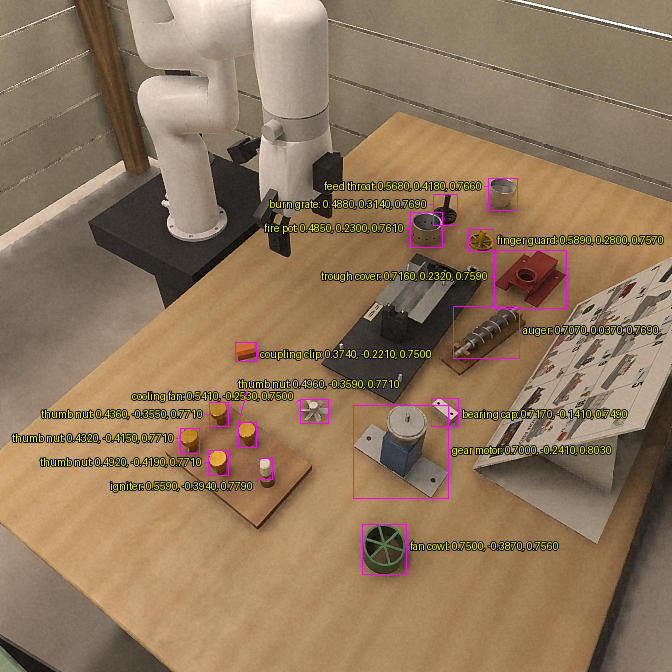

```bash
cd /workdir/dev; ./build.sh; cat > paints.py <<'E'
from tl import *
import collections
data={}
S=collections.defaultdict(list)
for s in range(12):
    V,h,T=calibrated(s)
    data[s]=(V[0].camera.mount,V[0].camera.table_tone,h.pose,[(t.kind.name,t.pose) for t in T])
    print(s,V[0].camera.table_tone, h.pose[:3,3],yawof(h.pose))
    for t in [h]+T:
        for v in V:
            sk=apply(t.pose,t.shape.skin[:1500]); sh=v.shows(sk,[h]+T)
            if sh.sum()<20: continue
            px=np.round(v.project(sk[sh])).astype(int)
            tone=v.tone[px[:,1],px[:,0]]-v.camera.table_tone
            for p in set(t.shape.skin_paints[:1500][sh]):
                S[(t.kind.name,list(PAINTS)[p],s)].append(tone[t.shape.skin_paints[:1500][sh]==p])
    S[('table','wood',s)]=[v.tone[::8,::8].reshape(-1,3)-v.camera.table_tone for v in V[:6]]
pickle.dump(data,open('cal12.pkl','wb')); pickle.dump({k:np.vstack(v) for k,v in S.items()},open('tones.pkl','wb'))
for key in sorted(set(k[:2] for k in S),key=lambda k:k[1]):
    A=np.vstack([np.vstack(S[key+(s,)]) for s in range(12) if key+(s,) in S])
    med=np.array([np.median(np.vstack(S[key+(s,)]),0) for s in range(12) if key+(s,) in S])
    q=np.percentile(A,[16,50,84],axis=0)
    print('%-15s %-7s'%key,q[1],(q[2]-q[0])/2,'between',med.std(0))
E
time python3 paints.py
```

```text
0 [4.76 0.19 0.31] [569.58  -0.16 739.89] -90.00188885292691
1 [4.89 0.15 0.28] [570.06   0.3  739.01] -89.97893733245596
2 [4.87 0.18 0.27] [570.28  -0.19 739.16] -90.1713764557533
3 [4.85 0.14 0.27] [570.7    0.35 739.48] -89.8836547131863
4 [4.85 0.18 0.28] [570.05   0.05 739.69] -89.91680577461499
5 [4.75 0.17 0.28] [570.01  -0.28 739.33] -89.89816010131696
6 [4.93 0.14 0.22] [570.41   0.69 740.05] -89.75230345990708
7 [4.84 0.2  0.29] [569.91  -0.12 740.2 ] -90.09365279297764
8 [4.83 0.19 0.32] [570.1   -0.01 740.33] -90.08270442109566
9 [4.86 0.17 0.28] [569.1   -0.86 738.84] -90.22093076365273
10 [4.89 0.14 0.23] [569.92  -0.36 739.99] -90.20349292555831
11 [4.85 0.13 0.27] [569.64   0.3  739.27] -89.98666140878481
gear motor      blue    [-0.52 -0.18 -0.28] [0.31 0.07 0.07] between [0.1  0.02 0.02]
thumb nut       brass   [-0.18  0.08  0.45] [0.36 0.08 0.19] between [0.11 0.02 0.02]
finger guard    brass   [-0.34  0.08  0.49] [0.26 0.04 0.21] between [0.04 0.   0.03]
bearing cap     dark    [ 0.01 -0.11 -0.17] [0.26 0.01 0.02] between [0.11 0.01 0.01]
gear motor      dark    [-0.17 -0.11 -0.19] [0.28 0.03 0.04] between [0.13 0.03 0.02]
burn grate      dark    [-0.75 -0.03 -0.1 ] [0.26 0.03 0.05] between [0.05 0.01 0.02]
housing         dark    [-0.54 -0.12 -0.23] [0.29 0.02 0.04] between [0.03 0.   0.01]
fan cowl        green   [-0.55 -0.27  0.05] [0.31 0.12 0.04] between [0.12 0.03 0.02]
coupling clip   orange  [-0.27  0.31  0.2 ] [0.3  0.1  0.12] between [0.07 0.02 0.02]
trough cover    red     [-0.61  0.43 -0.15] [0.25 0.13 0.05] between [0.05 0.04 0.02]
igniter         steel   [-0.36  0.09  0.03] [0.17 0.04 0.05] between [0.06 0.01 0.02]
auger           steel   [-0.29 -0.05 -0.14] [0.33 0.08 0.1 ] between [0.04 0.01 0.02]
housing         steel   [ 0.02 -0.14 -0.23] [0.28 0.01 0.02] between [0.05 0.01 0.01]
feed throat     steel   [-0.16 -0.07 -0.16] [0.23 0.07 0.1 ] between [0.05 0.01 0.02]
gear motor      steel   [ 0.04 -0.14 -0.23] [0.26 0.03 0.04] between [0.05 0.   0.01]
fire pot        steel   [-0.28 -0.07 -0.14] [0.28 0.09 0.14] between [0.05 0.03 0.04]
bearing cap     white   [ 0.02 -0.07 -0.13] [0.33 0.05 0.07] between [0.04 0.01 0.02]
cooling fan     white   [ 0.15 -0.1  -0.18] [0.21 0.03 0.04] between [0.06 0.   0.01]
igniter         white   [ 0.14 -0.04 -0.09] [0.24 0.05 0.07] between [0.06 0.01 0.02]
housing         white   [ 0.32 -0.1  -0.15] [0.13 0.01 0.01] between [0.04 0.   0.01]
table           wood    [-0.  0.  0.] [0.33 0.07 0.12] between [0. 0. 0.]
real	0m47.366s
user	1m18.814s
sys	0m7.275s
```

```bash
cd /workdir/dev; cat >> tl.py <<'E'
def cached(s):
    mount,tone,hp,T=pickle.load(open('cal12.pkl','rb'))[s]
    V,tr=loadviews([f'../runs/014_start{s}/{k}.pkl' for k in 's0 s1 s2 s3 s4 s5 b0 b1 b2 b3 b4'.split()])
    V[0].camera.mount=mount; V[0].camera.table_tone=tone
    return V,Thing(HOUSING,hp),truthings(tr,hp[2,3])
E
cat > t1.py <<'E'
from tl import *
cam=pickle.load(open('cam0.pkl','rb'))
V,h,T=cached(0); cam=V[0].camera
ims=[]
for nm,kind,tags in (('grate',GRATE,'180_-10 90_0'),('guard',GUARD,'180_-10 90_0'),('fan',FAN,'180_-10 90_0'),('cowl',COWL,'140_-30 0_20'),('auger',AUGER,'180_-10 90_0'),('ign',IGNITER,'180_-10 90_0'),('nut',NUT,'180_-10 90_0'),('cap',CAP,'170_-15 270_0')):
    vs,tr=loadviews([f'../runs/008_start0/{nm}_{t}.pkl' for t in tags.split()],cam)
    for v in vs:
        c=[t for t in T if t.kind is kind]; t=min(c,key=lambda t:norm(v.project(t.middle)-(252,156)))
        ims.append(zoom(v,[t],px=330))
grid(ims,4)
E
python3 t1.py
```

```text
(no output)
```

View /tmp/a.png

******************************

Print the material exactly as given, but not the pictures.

```bash
cd /workdir/dev; ./build.sh; cat > paints.py <<'E'
from tl import *
import collections
data={}
S=collections.defaultdict(list)
for s in range(12):
    V,h,T=calibrated(s)
    data[s]=(V[0].camera.mount,V[0].camera.table_tone,h.pose,[(t.kind.name,t.pose) for t in T])
    print(s,V[0].camera.table_tone, h.pose[:3,3],yawof(h.pose))
    for t in [h]+T:
        for v in V:
            sk=apply(t.pose,t.shape.skin[:1500]); sh=v.shows(sk,[h]+T)
            if sh.sum()<20: continue
            px=np.round(v.project(sk[sh])).astype(int)
            tone=v.tone[px[:,1],px[:,0]]-v.camera.table_tone
            for p in set(t.shape.skin_paints[:1500][sh]):
                S[(t.kind.name,list(PAINTS)[p],s)].append(tone[t.shape.skin_paints[:1500][sh]==p])
    S[('table','wood',s)]=[v.tone[::8,::8].reshape(-1,3)-v.camera.table_tone for v in V[:6]]
pickle.dump(data,open('cal12.pkl','wb')); pickle.dump({k:np.vstack(v) for k,v in S.items()},open('tones.pkl','wb'))
for key in sorted(set(k[:2] for k in S),key=lambda k:k[1]):
    A=np.vstack([np.vstack(S[key+(s,)]) for s in range(12) if key+(s,) in S])
    med=np.array([np.median(np.vstack(S[key+(s,)]),0) for s in range(12) if key+(s,) in S])
    q=np.percentile(A,[16,50,84],axis=0)
    print('%-15s %-7s'%key,q[1],(q[2]-q[0])/2,'between',med.std(0))
E
time python3 paints.py
```

```text
0 [4.76 0.19 0.31] [569.58  -0.16 739.89] -90.00188885292691
1 [4.89 0.15 0.28] [570.06   0.3  739.01] -89.97893733245596
2 [4.87 0.18 0.27] [570.28  -0.19 739.16] -90.1713764557533
3 [4.85 0.14 0.27] [570.7    0.35 739.48] -89.8836547131863
4 [4.85 0.18 0.28] [570.05   0.05 739.69] -89.91680577461499
5 [4.75 0.17 0.28] [570.01  -0.28 739.33] -89.89816010131696
6 [4.93 0.14 0.22] [570.41   0.69 740.05] -89.75230345990708
7 [4.84 0.2  0.29] [569.91  -0.12 740.2 ] -90.09365279297764
8 [4.83 0.19 0.32] [570.1   -0.01 740.33] -90.08270442109566
9 [4.86 0.17 0.28] [569.1   -0.86 738.84] -90.22093076365273
10 [4.89 0.14 0.23] [569.92  -0.36 739.99] -90.20349292555831
11 [4.85 0.13 0.27] [569.64   0.3  739.27] -89.98666140878481
gear motor      blue    [-0.52 -0.18 -0.28] [0.31 0.07 0.07] between [0.1  0.02 0.02]
thumb nut       brass   [-0.18  0.08  0.45] [0.36 0.08 0.19] between [0.11 0.02 0.02]
finger guard    brass   [-0.34  0.08  0.49] [0.26 0.04 0.21] between [0.04 0.   0.03]
bearing cap     dark    [ 0.01 -0.11 -0.17] [0.26 0.01 0.02] between [0.11 0.01 0.01]
gear motor      dark    [-0.17 -0.11 -0.19] [0.28 0.03 0.04] between [0.13 0.03 0.02]
burn grate      dark    [-0.75 -0.03 -0.1 ] [0.26 0.03 0.05] between [0.05 0.01 0.02]
housing         dark    [-0.54 -0.12 -0.23] [0.29 0.02 0.04] between [0.03 0.   0.01]
fan cowl        green   [-0.55 -0.27  0.05] [0.31 0.12 0.04] between [0.12 0.03 0.02]
coupling clip   orange  [-0.27  0.31  0.2 ] [0.3  0.1  0.12] between [0.07 0.02 0.02]
trough cover    red     [-0.61  0.43 -0.15] [0.25 0.13 0.05] between [0.05 0.04 0.02]
igniter         steel   [-0.36  0.09  0.03] [0.17 0.04 0.05] between [0.06 0.01 0.02]
auger           steel   [-0.29 -0.05 -0.14] [0.33 0.08 0.1 ] between [0.04 0.01 0.02]
housing         steel   [ 0.02 -0.14 -0.23] [0.28 0.01 0.02] between [0.05 0.01 0.01]
feed throat     steel   [-0.16 -0.07 -0.16] [0.23 0.07 0.1 ] between [0.05 0.01 0.02]
gear motor      steel   [ 0.04 -0.14 -0.23] [0.26 0.03 0.04] between [0.05 0.   0.01]
fire pot        steel   [-0.28 -0.07 -0.14] [0.28 0.09 0.14] between [0.05 0.03 0.04]
bearing cap     white   [ 0.02 -0.07 -0.13] [0.33 0.05 0.07] between [0.04 0.01 0.02]
cooling fan     white   [ 0.15 -0.1  -0.18] [0.21 0.03 0.04] between [0.06 0.   0.01]
igniter         white   [ 0.14 -0.04 -0.09] [0.24 0.05 0.07] between [0.06 0.01 0.02]
housing         white   [ 0.32 -0.1  -0.15] [0.13 0.01 0.01] between [0.04 0.   0.01]
table           wood    [-0.  0.  0.] [0.33 0.07 0.12] between [0. 0. 0.]
real	0m47.366s
user	1m18.814s
sys	0m7.275s
```

```bash
cd /workdir/dev; cat >> tl.py <<'E'
def cached(s):
    mount,tone,hp,T=pickle.load(open('cal12.pkl','rb'))[s]
    V,tr=loadviews([f'../runs/014_start{s}/{k}.pkl' for k in 's0 s1 s2 s3 s4 s5 b0 b1 b2 b3 b4'.split()])
    V[0].camera.mount=mount; V[0].camera.table_tone=tone
    return V,Thing(HOUSING,hp),truthings(tr,hp[2,3])
E
cat > t1.py <<'E'
from tl import *
cam=pickle.load(open('cam0.pkl','rb'))
V,h,T=cached(0); cam=V[0].camera
ims=[]
for nm,kind,tags in (('grate',GRATE,'180_-10 90_0'),('guard',GUARD,'180_-10 90_0'),('fan',FAN,'180_-10 90_0'),('cowl',COWL,'140_-30 0_20'),('auger',AUGER,'180_-10 90_0'),('ign',IGNITER,'180_-10 90_0'),('nut',NUT,'180_-10 90_0'),('cap',CAP,'170_-15 270_0')):
    vs,tr=loadviews([f'../runs/008_start0/{nm}_{t}.pkl' for t in tags.split()],cam)
    for v in vs:
        c=[t for t in T if t.kind is kind]; t=min(c,key=lambda t:norm(v.project(t.middle)-(252,156)))
        ims.append(zoom(v,[t],px=330))
grid(ims,4)
E
python3 t1.py
```

```text
(no output)
```

View /tmp/a.png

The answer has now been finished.